Inhabiting as it did the overlap of the paperback pulp horrors of James Herbert’s The Rats (1974) and the felt-tip esotericism of The Unexplained—whose weekly editions he was proudly compiling—The Uninvited immediately presented itself as ideal reading for my dad, and, as soon as the book had left the commute between bedside table and toilet that formed his reading cycle, I appropriated it for myself. The front cover threatened that the book was true but that I would “wish it wasn’t,” while the back cover revealed that The Uninvited was set in Wales. My infrequent visits to the maternal homeland were already experiences far too close to alien abduction for my liking: vast, unearthly spiders ranged the uneven walls, bizarre foodstuffs were consumed with alacrity, and the native language was a terrifying catarrhic rasp. I’d been to farmhouses like the one featured in the bad-trip-Andrew-Wyeth cover art—they were worrying enough without radioactive spacemen pursuing you through their gloomy rooms. (One inexplicable detail about the cover art still troubles me: for years, I’d presumed that the top right bedroom window was blue because my mum had distractedly colored it in with a biro while she chatted on the phone, as she was wont to do to anything left lying around, but now I know that the same blue window exists on all copies, like some kind of coded, extraterrestrial message.)
My own testing experiences of Cymru (where The Uninvited takes place), however, were insignificant compared to the ordeal faced by the Coombs clan, a bluff, no-nonsense family of Welsh farmers who unwittingly became part of the West Wales UFO flap of 1977 when their farm, Ripperstone (situated in the vaguely defined and ludicrously named “Welsh Triangle”), became the epicenter for an increasingly frightening series of events, which author Clive Harold—a journalist who had befriended the family—transforms into memorably damaging set pieces. Disembodied hands floating through the air, radiation burns, pets driven mad by contact with unearthly beings, threatening Men in Black-types driving silent, silver space cars, entire herds of cows teleported back and forth, and the pièce de résistance—which made it practically impossible for me, well into my thirties, to sit near a downstairs window after dark without going into a state of near panic—the brazen appearance of a spacesuit-clad alien outside the family’s living room window as they sat watching the telly. Never was the violation of the British hearth by the outside world rendered more absurdly or more unnervingly. In many ways, The Uninvited reads like a ghost story uncluttered by the dusty Edwardian rules of good manners normally governing such stuff.

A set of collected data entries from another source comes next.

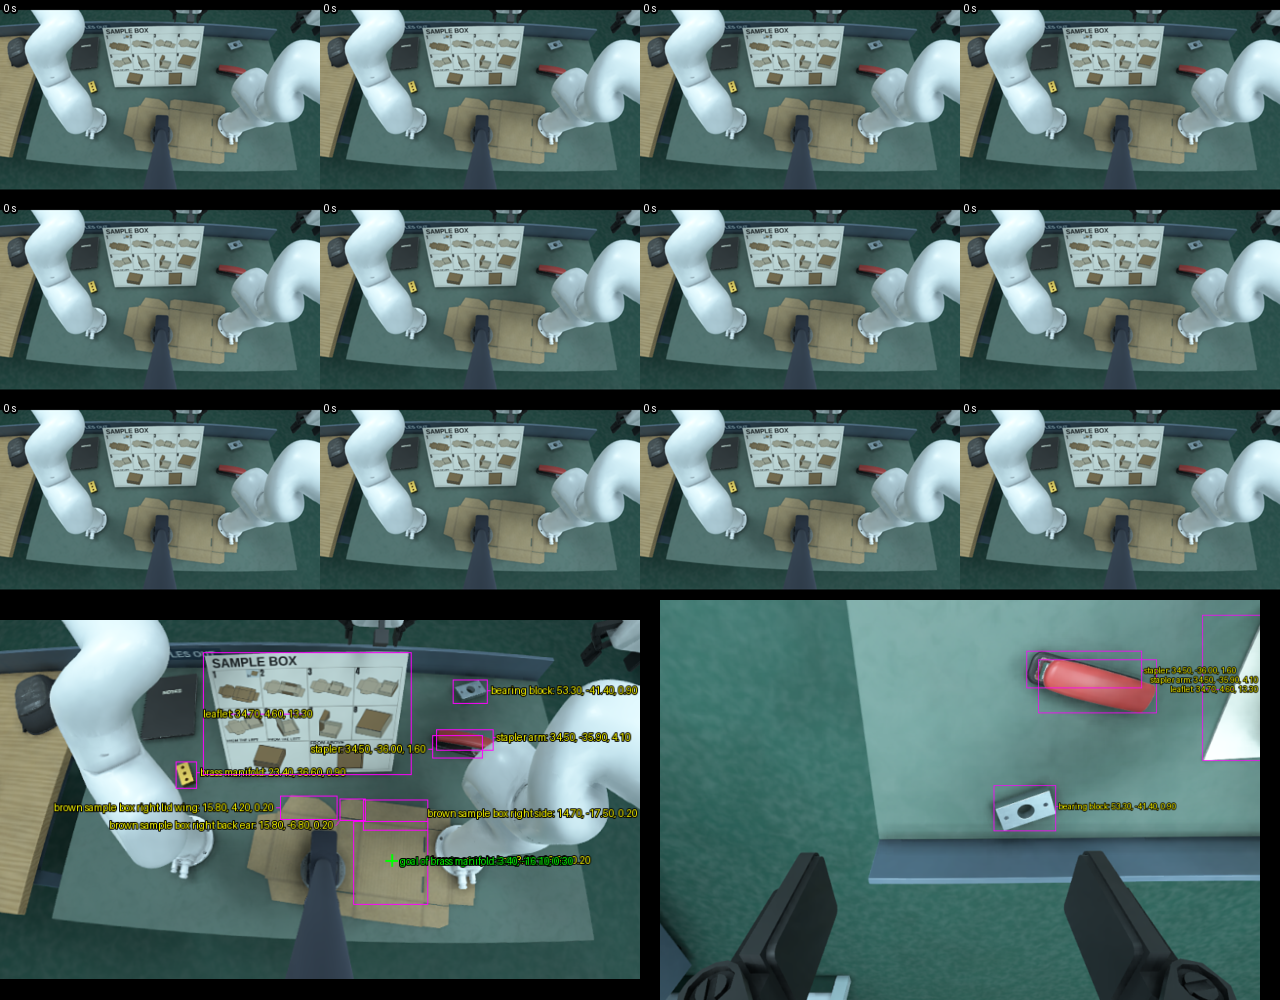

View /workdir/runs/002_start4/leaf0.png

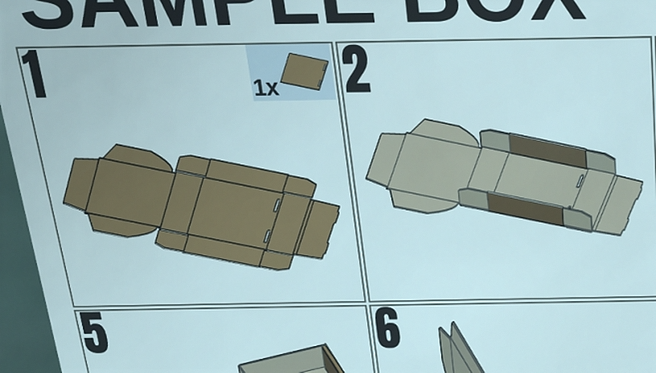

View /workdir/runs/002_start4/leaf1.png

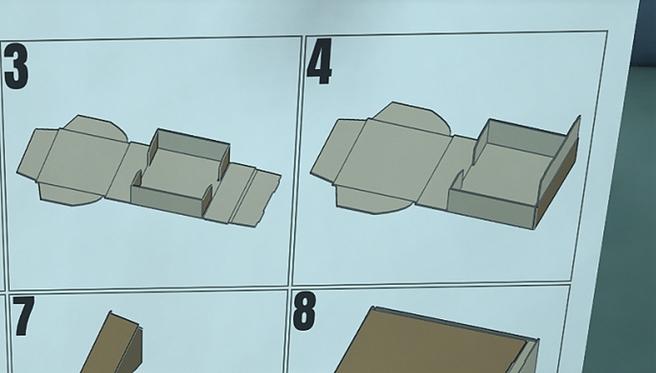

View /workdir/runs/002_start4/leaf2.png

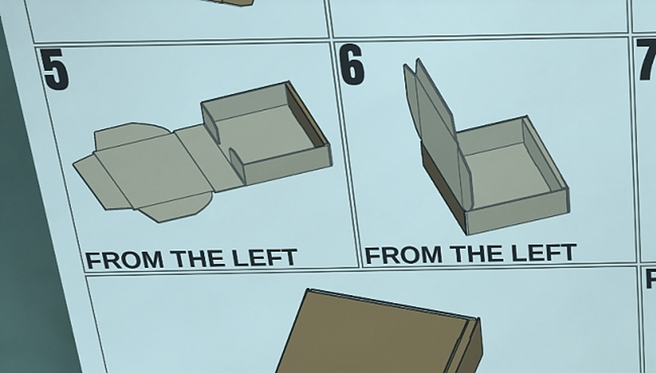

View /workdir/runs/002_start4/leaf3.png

The contrast between the surreal pointlessness of the episodes that afflict the Coombs family and the grey mundanities of British life in the 1970s only makes the whole more terrifying, and the agenda of the family’s visitors seems to be, quite simply, to drive them insane. The writing is effective (despite the simple country folk’s incongruous habit of speaking in bursts of erudite exposition), and the book reveals the thirst for horror and shock that lies beneath much of UFO literature. There was even an abridged version of the (already fairly short) “true story,” presumably to satisfy those eager to access its traumas without wasting time on character development or descriptions of farming life.
Despite the third act suggestion that the extraterrestrial forces might be trying to warn the Coombs of some forthcoming catastrophe, and despite the knowledge that, years later, a local businessman admitted to having pranked several locals while clad in a silver suit borrowed from an oil refinery, revisiting The Uninvited still makes me uneasy. Reading it again reminds me that, given the right stimulation, an overactive imagination can drive one half-mad with fear, which is probably what happened to the Coombs family, and certainly what happened to me at age ten.
There’s a peculiar little coda to the story, too. When Prince Charles made a royal visit to the offices of The Big Issue (a British magazine sold by the homeless to allow them a small income) in 1997, he was greeted by a penniless Clive Harold, who, before writing about the Coombs family, had been a reporter for right-wing British tabloid The Sun, as well as a schoolmate of the Prince of Wales at the exclusive Hill House prep school.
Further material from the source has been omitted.